28 Şubat 1997 Muhtırası. Bu muhtıra olarak geçse de bu bir darbedir. Muhtıra adı altında birçok darbenin yapamadığını yapmıştır. Post modern bir darbe olarak etkisi ve sonuçları halen devam etmektedir.

27 Nisan 2007 Muhtırası

Bununla birlikte emir komuta zinciri içerisinde yapılmamış, askeri darbe kalkışmaları olmuştur.

21 Ekim 1961, 22 Şubat 1962, 20 Mayıs 1963, 20 Mayıs 1969 9 Mart 1971 Askeri Darbe Ayaklanmaları ve en son kalkışma olan 15 Temmuz 2016 darbesi.

Türkiye’de yapılan bütün darbelerin arkasındaki ana güç Batı olmuştur, ABD olmuştur, NATO olmuştur.

Bütün darbelerin planlandığı, sevk ve idare edildiği yerler NATO’nun Türkiye’deki üsleri olmuştur. 15 Temmuz’da İncirlik Üssü ve diğer NATO üslerinin nasıl aktif olarak kullanıldığını hatırlayalım.

27 Mayıs 1960 Darbesi’ni solcular ABD’ye karşı yapılmış denmektedir. Bu, kuru bir söylemden ibarettir. Darbeyi yapan askerlerin hepsi özel harpçi ve NATO’nun yetiştirdiği subaylardır.

Bütün darbeler kendilerini Anayasanın koruyucusu ve hamisi, vatansever, laik ve Kemalist olarak adlandırmışlardır.

Bütün darbe ve darbeciler halkın değer yargılarına inancına karşı olmuştur.

Bütün darbeciler işbaşına gelir gelmez İslam ve İslami değerlerle savaş içinde olmuşlardır. Siz bakmayın meydanlarda ‘inşallah, maşallah, Şeriatın kestiği parmak acımaz’ sözlerine…

Bütün darbeciler işbaşına geldikleri an ‘Anayasanın bize verdiği görevle, anayasayı tekrar işlevsel hale getirmek için yönetime el koyduk’ diyen darbeciler iş başına gelir gelmez de var olan anayasayı lağv ederek kendi anayasalarını halka dikte ettirmişlerdir.

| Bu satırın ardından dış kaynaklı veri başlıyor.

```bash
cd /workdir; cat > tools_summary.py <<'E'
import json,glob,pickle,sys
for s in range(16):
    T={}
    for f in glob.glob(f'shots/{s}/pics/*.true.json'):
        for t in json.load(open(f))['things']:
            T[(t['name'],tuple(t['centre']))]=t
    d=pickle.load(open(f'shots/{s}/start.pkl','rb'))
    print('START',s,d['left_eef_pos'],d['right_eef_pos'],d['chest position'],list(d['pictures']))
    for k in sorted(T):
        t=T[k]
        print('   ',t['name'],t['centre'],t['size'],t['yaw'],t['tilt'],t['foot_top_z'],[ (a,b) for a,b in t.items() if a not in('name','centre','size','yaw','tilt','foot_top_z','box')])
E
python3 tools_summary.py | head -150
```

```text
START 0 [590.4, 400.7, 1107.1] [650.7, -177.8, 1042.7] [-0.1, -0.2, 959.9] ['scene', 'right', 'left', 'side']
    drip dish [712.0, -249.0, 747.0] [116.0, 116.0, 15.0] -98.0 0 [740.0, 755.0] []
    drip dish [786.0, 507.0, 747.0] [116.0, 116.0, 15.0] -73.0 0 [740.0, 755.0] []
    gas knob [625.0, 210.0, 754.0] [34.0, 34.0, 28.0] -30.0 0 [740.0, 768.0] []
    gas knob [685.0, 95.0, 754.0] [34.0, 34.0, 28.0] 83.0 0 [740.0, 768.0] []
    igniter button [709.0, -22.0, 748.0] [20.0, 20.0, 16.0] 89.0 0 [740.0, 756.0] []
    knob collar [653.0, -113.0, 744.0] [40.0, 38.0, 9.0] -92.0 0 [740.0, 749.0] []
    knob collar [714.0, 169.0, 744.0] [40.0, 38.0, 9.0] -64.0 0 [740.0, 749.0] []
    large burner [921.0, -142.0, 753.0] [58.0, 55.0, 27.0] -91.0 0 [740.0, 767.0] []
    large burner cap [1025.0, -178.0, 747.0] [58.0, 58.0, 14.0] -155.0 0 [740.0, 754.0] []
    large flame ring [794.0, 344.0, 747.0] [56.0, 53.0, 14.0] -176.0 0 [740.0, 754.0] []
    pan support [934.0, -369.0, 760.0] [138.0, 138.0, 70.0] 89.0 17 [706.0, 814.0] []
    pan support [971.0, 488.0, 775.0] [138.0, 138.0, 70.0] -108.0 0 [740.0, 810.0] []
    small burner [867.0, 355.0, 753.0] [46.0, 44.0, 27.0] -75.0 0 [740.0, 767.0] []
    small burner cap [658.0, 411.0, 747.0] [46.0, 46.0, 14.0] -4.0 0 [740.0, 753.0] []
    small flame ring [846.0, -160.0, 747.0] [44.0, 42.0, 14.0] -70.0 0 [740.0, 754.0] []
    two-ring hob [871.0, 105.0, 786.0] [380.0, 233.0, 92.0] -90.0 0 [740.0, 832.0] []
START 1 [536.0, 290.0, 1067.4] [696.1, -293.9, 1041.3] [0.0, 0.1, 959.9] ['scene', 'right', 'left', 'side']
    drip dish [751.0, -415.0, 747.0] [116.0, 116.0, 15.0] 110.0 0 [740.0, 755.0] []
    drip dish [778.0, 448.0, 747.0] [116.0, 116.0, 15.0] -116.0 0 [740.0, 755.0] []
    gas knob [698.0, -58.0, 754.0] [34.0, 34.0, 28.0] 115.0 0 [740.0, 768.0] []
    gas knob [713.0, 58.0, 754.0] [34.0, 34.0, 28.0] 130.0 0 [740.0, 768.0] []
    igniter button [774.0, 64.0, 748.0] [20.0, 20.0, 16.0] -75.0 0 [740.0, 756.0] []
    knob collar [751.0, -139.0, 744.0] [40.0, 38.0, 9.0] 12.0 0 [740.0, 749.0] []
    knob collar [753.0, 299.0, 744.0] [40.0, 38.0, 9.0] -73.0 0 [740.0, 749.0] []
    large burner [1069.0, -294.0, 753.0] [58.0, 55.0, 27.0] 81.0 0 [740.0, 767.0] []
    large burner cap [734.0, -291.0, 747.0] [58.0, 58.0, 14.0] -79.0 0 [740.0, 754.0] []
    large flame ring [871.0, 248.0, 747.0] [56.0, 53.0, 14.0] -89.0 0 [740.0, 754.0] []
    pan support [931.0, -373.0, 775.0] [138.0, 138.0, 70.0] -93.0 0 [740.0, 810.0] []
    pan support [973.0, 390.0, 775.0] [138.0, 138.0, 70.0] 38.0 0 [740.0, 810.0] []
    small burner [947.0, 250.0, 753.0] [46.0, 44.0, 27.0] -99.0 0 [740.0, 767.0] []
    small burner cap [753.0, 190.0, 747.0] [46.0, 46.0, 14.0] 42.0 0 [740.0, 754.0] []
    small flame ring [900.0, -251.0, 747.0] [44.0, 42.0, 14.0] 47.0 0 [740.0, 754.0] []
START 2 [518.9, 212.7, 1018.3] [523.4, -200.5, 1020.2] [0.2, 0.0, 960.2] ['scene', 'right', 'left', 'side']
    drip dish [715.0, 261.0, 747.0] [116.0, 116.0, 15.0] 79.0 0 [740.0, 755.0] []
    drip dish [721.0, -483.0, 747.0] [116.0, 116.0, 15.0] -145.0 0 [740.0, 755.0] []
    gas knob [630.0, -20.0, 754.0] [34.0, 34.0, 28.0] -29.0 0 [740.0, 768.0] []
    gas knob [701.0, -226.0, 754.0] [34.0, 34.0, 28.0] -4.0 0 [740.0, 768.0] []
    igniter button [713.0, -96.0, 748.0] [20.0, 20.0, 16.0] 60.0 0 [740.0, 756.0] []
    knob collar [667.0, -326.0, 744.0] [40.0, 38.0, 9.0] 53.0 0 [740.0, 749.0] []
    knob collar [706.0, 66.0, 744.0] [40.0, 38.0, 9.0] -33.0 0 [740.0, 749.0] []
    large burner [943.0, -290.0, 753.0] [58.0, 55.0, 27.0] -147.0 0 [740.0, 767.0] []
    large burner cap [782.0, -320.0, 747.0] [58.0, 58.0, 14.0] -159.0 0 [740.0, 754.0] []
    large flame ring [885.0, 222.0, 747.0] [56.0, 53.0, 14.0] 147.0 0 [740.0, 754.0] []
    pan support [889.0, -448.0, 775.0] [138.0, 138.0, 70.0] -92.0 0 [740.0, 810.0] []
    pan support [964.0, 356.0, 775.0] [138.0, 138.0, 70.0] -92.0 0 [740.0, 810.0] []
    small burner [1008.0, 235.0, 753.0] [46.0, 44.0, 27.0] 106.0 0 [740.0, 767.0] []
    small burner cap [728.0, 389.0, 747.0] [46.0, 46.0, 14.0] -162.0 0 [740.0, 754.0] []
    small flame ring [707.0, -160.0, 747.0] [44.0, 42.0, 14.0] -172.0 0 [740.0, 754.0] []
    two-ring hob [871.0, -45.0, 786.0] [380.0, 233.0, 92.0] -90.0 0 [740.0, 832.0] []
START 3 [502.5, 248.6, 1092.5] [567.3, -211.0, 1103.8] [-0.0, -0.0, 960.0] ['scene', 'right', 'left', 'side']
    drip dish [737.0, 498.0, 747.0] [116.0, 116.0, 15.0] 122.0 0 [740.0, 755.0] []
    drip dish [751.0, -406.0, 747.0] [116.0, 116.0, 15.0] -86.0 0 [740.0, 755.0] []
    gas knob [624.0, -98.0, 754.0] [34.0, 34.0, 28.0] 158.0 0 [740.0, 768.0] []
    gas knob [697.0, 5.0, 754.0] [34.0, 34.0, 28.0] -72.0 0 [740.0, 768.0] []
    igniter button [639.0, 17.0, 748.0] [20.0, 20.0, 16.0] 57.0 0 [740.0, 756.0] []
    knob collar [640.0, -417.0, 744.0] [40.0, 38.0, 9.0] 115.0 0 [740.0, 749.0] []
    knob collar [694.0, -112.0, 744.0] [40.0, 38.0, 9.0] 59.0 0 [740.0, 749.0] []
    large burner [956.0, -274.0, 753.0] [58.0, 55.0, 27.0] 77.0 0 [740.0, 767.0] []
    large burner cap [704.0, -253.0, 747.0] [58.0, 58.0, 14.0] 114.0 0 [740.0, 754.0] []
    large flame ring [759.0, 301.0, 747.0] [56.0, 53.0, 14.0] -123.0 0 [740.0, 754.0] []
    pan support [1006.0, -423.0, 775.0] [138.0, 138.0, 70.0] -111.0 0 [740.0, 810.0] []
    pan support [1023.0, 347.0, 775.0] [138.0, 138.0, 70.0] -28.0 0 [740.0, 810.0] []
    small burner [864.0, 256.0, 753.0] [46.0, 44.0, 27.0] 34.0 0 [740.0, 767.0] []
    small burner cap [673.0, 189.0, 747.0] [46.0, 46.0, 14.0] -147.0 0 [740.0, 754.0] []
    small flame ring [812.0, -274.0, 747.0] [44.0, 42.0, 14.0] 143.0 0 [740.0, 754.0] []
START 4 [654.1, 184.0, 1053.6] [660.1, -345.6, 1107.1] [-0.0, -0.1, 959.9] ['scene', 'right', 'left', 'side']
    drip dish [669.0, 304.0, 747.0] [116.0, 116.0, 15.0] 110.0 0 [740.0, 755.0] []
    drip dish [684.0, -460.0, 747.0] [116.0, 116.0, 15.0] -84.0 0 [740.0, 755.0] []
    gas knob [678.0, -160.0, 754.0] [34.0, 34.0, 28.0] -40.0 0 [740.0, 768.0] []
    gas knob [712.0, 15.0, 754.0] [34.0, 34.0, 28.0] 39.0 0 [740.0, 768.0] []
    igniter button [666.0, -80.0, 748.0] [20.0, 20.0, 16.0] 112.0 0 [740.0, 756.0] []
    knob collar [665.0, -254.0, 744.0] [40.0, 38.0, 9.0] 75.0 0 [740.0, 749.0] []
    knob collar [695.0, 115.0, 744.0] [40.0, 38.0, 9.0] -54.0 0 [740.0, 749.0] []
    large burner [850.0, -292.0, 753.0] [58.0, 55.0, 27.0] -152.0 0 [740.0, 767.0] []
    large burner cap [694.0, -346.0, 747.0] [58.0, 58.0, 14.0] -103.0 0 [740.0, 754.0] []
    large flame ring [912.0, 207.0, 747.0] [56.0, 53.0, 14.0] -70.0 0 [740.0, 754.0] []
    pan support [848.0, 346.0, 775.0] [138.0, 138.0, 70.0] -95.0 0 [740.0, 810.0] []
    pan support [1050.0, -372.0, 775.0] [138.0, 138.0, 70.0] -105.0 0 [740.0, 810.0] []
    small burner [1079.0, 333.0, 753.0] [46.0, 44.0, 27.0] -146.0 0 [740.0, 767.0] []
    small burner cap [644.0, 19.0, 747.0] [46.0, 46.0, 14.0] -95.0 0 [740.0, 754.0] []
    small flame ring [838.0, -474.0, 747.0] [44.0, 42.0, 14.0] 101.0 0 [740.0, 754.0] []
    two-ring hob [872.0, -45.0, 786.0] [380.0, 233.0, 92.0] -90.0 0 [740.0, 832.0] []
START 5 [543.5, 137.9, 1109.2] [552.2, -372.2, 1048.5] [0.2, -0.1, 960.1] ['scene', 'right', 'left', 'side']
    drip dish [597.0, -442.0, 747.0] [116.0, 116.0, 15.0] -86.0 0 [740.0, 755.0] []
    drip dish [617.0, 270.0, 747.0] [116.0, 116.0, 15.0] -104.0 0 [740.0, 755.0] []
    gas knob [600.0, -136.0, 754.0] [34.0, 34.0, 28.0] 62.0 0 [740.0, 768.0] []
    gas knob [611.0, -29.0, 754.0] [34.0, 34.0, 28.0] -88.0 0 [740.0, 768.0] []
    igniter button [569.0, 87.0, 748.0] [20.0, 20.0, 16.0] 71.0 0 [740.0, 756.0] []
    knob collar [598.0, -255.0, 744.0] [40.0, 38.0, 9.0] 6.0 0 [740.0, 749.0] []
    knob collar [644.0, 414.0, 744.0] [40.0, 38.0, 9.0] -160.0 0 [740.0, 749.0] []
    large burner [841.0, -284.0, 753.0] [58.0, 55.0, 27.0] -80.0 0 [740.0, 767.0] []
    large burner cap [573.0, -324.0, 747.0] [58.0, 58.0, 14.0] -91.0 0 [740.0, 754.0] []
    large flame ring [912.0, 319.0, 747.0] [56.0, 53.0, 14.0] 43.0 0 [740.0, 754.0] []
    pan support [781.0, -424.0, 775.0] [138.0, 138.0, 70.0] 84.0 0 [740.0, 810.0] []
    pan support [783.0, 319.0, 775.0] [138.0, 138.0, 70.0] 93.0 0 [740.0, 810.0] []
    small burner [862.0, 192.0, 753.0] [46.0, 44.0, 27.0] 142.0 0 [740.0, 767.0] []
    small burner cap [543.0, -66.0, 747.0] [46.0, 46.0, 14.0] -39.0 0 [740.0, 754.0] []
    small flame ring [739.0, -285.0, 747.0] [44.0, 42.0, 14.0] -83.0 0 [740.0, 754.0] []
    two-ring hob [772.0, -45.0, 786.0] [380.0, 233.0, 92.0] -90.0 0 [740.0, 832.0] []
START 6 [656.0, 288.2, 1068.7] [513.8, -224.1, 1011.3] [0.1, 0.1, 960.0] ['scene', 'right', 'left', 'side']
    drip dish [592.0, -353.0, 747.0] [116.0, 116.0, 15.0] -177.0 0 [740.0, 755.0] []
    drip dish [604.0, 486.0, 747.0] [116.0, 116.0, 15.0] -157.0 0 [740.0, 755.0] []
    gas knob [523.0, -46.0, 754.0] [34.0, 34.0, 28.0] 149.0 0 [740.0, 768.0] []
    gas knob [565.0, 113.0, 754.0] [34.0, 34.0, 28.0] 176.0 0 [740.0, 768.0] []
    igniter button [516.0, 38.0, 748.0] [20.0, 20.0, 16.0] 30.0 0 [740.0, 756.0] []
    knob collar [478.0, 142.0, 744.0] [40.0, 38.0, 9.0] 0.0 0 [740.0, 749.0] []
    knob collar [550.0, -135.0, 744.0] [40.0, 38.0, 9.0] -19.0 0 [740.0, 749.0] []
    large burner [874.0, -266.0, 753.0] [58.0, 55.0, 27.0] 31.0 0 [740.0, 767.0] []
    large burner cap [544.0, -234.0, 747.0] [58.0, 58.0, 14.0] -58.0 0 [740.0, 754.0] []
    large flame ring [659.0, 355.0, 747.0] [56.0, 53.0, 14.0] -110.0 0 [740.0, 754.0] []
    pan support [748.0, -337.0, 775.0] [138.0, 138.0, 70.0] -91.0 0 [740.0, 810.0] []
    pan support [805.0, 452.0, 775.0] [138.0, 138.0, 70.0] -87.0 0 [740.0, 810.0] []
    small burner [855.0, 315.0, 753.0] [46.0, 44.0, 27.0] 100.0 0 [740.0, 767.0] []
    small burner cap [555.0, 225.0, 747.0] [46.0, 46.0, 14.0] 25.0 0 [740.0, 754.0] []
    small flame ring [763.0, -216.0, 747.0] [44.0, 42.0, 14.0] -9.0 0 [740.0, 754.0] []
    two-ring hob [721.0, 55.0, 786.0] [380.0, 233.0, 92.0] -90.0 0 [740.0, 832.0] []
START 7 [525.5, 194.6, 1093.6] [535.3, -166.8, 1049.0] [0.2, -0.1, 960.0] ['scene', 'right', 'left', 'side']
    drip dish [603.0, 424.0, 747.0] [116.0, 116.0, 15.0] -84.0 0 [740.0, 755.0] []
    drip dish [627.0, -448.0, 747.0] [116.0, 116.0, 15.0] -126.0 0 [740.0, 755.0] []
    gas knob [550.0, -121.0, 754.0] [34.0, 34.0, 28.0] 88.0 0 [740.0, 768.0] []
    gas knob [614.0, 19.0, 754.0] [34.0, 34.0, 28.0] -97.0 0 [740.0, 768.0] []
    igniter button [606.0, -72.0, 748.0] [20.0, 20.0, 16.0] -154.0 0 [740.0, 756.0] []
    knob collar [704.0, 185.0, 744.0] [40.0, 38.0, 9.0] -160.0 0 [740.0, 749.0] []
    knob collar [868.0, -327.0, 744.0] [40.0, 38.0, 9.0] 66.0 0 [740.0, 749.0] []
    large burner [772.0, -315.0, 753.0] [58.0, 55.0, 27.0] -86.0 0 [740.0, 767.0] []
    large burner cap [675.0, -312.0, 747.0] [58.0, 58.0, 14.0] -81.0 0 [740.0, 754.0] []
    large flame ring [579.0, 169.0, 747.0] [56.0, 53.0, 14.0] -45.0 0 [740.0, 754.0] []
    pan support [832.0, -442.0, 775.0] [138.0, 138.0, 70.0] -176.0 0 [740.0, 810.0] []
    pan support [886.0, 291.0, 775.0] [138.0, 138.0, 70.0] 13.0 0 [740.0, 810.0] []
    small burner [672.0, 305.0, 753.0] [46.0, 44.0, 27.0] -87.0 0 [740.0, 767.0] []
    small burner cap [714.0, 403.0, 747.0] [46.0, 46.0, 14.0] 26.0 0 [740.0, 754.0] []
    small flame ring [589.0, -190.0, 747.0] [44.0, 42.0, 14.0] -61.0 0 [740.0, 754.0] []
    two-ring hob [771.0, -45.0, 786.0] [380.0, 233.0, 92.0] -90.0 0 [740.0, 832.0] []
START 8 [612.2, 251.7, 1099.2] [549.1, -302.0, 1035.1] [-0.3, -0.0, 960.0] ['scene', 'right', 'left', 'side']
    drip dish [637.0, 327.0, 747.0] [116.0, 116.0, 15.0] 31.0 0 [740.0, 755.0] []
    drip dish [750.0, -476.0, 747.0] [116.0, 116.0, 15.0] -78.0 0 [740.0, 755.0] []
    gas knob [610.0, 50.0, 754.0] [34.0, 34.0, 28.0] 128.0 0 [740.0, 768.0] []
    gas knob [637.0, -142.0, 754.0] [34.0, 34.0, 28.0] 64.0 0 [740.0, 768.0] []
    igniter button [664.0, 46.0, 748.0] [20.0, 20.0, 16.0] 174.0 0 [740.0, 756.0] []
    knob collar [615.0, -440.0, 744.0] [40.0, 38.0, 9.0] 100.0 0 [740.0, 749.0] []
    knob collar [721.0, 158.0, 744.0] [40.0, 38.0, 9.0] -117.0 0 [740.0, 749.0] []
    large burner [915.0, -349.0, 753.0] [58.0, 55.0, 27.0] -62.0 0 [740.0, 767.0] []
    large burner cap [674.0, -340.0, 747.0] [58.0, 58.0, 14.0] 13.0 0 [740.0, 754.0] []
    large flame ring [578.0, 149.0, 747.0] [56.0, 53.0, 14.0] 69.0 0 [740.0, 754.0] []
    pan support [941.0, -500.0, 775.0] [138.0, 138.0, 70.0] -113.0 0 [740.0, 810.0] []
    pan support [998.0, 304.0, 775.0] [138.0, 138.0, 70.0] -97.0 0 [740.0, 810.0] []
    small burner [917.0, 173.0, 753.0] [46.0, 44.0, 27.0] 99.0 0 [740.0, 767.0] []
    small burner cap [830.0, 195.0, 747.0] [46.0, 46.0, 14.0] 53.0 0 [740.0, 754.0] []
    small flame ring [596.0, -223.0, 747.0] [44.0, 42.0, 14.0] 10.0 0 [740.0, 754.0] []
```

Anayasaları zulmün ve kötülüğün anası olmuştur.

12 Eylül Darbe sonrası; resmî rakamlara göre 650.000 kişi gözaltına alındı, 230.000 kişi askerî mahkemelerce yargılandı. Cezaevlerinde işkence sonucu 171 kişi olmak üzere yaklaşık 300 kişi öldü. 48 kişi (24 adli suçlu, 15 sol, 8 sağ, 1 ASALA militanı) idam edildi. 1.683.000 kişi ise fişlendi.

Bütün darbeler ve muhtıralar Türkiye’ye maddi ve manevi alanda geriye götürmüştür.  

Her darbe sonrasında ‘bu ülkede darbe dönemi sona erdi’ söylemleri inandırıcı gelmiyor. Her darbeden sonra yeni darbeler olmuştur.

Günümüzde de öyle…

Bu ülkede halen darbecilerin anayasasıyla idare edilmekteyiz.

Darbecilerin arkasında olan ve aktif bir şekilde rol oynayan NATO ve ABD üsleri ülkemizde varlıklarını halen devam ettirmekteler.

Bu iki çelişki sona erdirilmedikçe bu ülkede darbeler dönemi bitmeyecektir.